BOWMAN, DAVID, was born in Scotland, May 24, 1814. When he was ten years old his father, Thomas Bowman, died,
and his mother died one year afterwards. David was one of a family of eight children, all of whom died before the
age of maturity, except himself and his brother John, who came to Canada in 1833, where he lived until his death
in 1880. David Bowman came to America in the spring of 1834, landing in Quebec, Canada, but went to Pittsburgh
the following October. - After staying in Pittsburgh about two years he went to Pottsville, Schuylkill county,
Pa. While here he married Ellen Robinson, a resident of Pottsville, June 22, 1839, and the following October came
to Lucinda Furnace, Clarion county, Pa. He was a coal miner and followed that occupation in Scotland and in America
until 1843, when he bought a farm of one hundred acres near Tylersburg, in Farmington township. He dug coal and
ore for three years at Beaver Furnace before coming to Tylersburg. After spending some twenty years on his farm
he built a store at Newmanville, in Washington township, in 1866. He came to Tylersburg in 1871 and engaged in
the mercantile business, which he has followed in that place ever since.

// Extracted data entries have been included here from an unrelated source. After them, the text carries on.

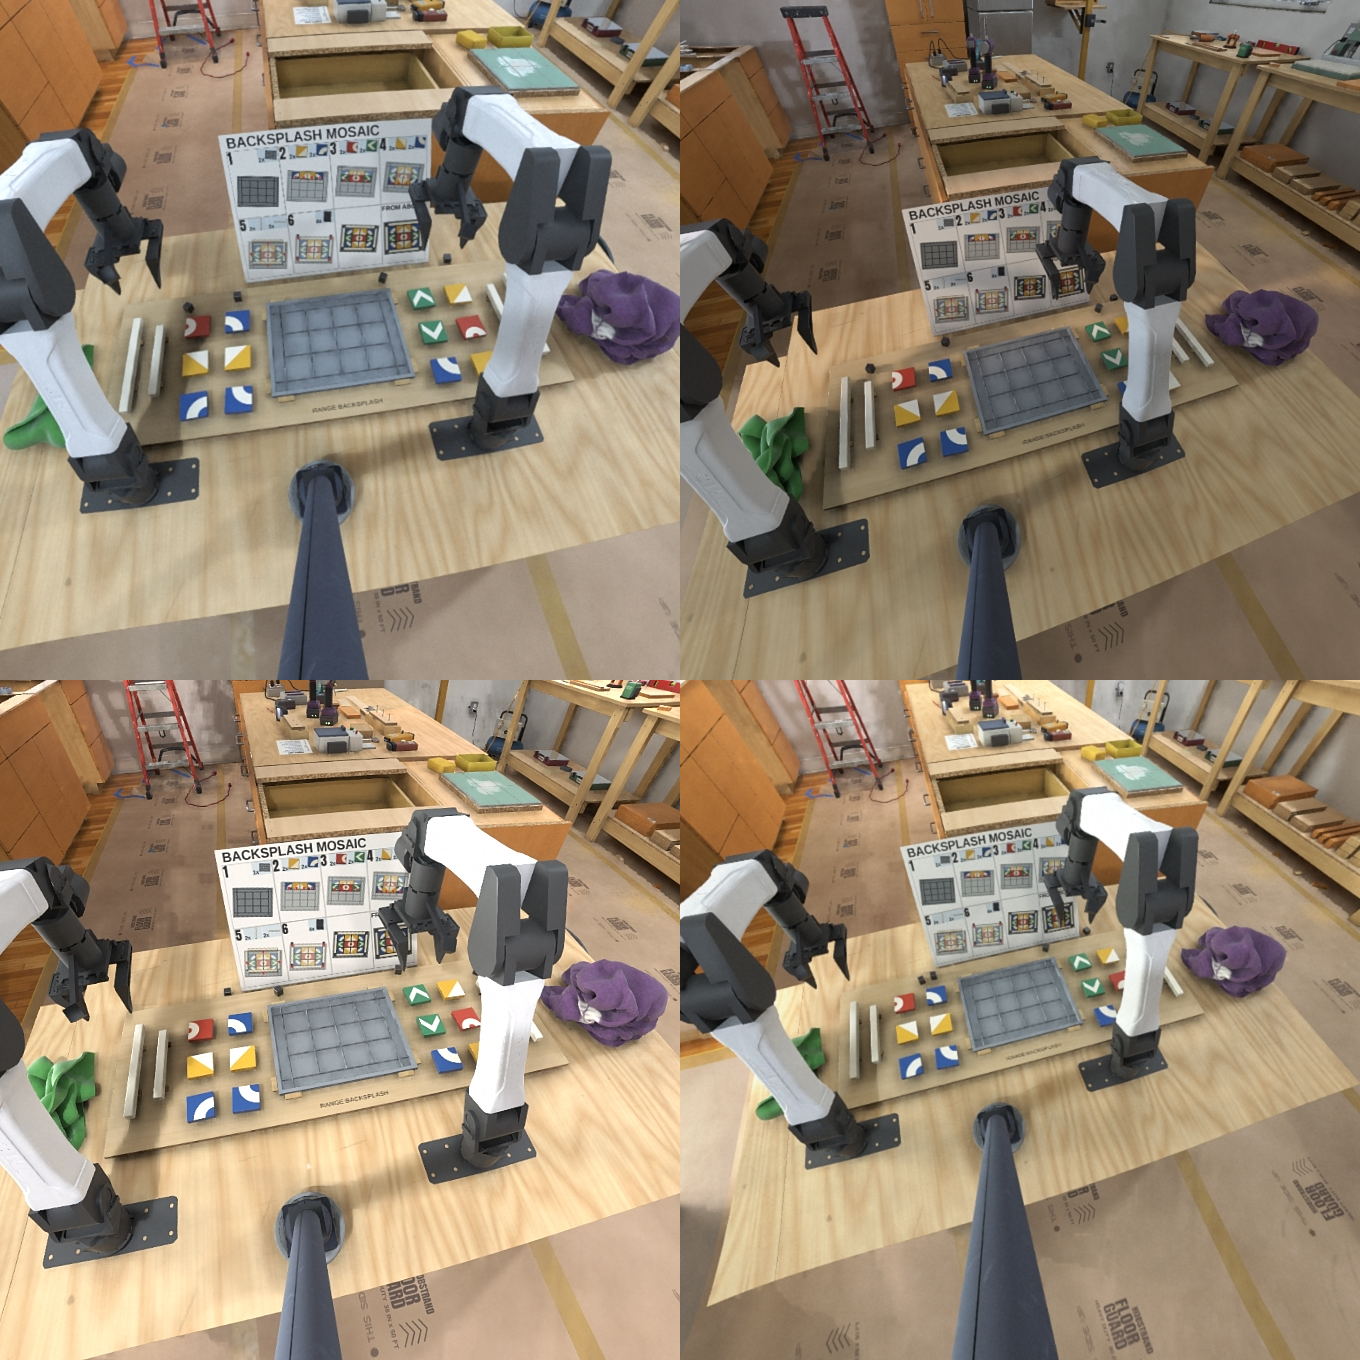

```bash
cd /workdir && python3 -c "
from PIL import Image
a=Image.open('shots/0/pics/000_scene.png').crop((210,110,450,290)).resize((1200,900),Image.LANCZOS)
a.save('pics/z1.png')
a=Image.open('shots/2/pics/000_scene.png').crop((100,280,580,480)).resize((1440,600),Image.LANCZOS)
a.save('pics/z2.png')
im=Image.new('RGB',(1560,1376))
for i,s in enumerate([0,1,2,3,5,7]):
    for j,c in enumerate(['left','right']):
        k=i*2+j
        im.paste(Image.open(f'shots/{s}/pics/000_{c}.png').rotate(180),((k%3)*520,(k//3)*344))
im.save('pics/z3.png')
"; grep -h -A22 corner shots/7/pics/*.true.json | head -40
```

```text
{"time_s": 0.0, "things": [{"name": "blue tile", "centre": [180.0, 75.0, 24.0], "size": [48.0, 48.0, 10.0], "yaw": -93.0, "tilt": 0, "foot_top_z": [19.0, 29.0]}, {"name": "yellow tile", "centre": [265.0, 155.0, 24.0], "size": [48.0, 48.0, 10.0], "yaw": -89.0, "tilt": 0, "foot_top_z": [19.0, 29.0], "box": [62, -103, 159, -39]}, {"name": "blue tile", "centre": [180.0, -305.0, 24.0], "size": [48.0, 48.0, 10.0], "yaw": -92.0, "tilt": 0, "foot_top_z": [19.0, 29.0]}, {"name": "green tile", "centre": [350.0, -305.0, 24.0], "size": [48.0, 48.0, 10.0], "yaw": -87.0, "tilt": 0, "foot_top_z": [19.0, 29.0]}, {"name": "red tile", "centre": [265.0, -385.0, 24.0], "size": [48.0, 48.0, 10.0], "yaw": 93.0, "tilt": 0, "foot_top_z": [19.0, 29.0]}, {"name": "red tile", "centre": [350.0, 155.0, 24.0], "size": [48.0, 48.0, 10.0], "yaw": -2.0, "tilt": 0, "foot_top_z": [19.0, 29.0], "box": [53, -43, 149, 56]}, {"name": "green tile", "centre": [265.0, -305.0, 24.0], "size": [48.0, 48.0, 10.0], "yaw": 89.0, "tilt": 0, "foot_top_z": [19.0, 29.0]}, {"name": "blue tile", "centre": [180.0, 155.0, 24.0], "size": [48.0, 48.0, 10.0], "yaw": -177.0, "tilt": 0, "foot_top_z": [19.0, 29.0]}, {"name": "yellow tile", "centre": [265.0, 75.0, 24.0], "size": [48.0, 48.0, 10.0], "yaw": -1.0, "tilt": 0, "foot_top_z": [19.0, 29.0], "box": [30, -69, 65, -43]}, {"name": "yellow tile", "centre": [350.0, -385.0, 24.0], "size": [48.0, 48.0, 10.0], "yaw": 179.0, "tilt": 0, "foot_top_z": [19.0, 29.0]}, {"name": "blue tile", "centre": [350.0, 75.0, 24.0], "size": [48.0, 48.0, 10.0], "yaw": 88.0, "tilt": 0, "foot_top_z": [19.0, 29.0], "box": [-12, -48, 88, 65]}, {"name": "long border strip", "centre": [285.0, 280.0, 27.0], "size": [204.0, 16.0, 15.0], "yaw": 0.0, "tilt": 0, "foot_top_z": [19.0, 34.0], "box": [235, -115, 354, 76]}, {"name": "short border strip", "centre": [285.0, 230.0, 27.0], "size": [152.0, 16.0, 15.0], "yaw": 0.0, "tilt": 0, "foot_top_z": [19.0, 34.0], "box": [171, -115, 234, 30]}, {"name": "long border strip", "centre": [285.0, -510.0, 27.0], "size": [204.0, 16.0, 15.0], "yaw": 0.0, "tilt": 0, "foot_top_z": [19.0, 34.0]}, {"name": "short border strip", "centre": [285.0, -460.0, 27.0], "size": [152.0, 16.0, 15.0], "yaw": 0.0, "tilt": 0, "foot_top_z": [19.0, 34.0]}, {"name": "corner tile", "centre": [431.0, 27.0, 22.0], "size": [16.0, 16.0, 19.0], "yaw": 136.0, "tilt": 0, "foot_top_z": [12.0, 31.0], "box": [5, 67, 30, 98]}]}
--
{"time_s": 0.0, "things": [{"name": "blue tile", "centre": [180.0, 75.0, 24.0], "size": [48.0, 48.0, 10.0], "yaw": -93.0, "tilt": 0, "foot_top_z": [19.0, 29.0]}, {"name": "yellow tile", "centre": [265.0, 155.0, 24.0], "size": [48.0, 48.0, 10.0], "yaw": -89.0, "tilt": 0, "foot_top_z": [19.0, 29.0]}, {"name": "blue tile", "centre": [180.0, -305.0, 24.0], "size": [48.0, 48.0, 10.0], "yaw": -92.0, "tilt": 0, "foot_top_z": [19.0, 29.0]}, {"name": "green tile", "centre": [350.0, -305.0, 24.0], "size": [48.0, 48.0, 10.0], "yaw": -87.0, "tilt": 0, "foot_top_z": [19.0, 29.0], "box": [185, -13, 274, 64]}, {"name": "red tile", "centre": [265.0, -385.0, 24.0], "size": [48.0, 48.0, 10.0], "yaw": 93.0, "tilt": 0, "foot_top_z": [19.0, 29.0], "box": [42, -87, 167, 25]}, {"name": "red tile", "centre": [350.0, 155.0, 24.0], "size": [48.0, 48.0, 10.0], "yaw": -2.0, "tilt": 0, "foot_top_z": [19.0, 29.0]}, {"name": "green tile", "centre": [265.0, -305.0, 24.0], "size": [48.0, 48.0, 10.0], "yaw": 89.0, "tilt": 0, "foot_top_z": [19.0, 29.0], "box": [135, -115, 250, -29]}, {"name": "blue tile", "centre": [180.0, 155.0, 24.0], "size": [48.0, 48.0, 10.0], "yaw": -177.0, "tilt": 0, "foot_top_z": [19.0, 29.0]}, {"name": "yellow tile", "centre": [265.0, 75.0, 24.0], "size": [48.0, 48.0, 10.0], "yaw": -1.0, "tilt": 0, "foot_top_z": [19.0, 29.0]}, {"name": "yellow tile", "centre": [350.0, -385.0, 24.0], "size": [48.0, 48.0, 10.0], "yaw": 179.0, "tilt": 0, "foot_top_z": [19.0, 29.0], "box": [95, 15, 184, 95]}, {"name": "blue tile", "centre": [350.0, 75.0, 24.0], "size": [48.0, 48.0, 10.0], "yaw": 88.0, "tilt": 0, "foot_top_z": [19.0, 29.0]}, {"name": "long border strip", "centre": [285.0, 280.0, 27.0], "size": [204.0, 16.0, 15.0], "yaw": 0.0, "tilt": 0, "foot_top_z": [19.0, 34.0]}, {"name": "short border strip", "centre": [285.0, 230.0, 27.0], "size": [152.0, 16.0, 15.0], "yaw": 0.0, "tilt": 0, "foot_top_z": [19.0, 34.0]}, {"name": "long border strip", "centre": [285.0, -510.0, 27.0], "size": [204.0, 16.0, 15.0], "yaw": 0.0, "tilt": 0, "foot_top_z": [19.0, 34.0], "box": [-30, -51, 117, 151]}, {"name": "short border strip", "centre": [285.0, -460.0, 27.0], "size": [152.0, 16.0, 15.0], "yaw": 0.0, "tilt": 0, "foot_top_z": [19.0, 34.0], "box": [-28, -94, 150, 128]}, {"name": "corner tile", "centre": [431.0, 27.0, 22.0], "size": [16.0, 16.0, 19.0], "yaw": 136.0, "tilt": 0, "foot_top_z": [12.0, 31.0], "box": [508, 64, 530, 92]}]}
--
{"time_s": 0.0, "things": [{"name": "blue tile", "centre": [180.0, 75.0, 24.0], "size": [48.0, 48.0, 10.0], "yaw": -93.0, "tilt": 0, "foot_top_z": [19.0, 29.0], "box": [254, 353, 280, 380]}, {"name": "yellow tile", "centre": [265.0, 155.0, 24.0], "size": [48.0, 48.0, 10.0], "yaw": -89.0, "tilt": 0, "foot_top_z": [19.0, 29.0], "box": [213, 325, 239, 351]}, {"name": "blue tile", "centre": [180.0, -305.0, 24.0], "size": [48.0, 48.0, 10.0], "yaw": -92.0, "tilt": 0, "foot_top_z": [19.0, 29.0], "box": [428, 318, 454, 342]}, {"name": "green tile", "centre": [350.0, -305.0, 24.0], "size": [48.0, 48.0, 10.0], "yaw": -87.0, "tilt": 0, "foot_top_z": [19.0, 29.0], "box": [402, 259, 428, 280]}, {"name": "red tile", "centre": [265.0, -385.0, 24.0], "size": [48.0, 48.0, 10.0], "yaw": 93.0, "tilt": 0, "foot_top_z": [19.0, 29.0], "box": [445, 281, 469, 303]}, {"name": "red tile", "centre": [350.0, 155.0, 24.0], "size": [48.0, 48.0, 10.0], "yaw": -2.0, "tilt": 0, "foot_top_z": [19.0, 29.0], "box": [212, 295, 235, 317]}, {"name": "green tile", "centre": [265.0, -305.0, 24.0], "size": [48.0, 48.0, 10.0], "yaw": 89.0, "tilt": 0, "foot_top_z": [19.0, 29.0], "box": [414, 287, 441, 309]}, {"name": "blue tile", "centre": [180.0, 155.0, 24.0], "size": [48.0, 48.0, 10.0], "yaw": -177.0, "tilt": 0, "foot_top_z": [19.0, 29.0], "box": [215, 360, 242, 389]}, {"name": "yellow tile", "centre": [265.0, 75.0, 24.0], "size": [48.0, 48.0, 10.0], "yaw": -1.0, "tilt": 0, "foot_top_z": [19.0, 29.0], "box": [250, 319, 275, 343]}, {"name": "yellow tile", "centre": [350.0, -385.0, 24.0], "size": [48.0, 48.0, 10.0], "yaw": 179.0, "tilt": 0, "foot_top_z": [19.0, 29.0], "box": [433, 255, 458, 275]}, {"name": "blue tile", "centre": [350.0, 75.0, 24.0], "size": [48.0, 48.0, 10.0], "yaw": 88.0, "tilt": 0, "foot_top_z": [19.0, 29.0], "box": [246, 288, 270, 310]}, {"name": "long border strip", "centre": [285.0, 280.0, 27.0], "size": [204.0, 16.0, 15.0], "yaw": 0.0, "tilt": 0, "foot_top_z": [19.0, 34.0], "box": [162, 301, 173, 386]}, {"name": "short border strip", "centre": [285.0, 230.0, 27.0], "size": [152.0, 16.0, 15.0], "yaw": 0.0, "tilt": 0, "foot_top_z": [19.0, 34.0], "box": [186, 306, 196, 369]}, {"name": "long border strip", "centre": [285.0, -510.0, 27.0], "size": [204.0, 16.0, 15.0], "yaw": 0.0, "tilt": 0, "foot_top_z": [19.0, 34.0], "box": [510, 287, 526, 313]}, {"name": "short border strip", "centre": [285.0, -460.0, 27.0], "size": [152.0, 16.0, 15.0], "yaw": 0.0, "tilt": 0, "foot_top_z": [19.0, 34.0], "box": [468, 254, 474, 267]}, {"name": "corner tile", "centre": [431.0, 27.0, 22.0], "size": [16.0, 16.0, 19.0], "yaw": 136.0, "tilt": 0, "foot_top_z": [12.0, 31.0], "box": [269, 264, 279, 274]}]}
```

In 1873 he, in company with C. Leeper, Porter Haskell, and Daniel Curli, purchased a fourteen hundred acre timber
lot, known as the Higbee tract, at and around Leeper. After he sold his interest in this tract he bought a one
fourth interest in a seventeen hundred acre tract of timber land in Forest county in 1881. He is at present a stockholder
and director in the Second National Bank of Clarion. He has lately taken six thousand dollars stock in the Clarion
State Normal School, and is one of its trustees. He is now postmaster at Tylersburg, and was the first postmaster
at Newmanville, an office established through his influence.
He was blessed with a family of thirteen children - ten boys and three girls - Thomas, James C., Frank S., William
W., Edward, Charles R., and Jane (Alt), are living at present, most of them near Tylersburg.
Mr. Bowman has profited by the adage. "Industry and economy means thrift." When he reached Pittsburgh
in 1834 he had but one English sovereign left, was in a strange land with not a relative in this great republic.
His excellent judgment and force of character, along with his successful business career, has won for him a prominent
place in the community in which he lives.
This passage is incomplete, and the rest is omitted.